O tenente-coronel afirmou que Almir Garnier, almirante e comandante da Marinha na ocasião, manifestou-se favoravelmente ao plano de golpe durante as conversas de bastidores, mas que não houve adesão do Alto Comando das Forças Armadas.

Cid, segundo a reportagem, contou aos investigadores que testemunhou tanto a reunião em que Martins fez a entrega do documento a Bolsonaro quanto a do então presidente com militares. Não há informações se ele entregou algum tipo de prova que confirme ou reforce seu relato à PF.

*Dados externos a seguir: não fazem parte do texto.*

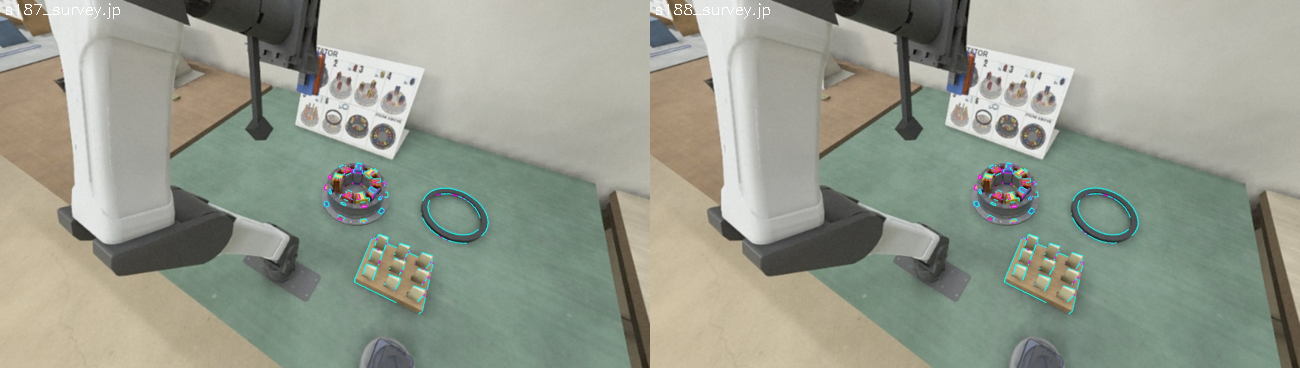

Seis generais do Alto Comando do Exército consultados pela reportagem afirmaram que não foi apresentado ao colegiado a consulta de Bolsonaro sobre um possível apoio ao golpe. A avaliação, porém, é que o então comandante, general Freire Gomes, reservava os assuntos espinhosos para um grupo de oficiais mais restrito.

Procurado, Martins não respondeu. Seu advogado, João Manssur, disse que não poderia se manifestar por não ter conhecimento do assunto e não estar constituído nos autos. A reportagem também entrou em contato com um assessor de Garnier, mas não houve resposta.

A defesa de Mauro Cid, por sua vez, divulgou nota em que afirma: “Os referidos depoimentos […] são sigilosos, e por essa mesma razão, [a defesa] não confirma seu conteúdo”.

A jurisprudência brasileira estabeleceu que a palavra oral não é uma prova suficiente para oferecer uma denúncia a um juiz ou a um tribunal, no caso de quem possui foro.

O colaborador precisa apresentar elementos de corroboração externos para comprovar seu testemunho, como extratos, fatura de cartão crédito, passagens, recibos, mensagens e outros dados.

A falta desses elementos derrubou, nos últimos anos, denúncias que tinham sido apresentadas no âmbito da Operação Lava Jato, investigação que mais usou esse tipo de compromisso.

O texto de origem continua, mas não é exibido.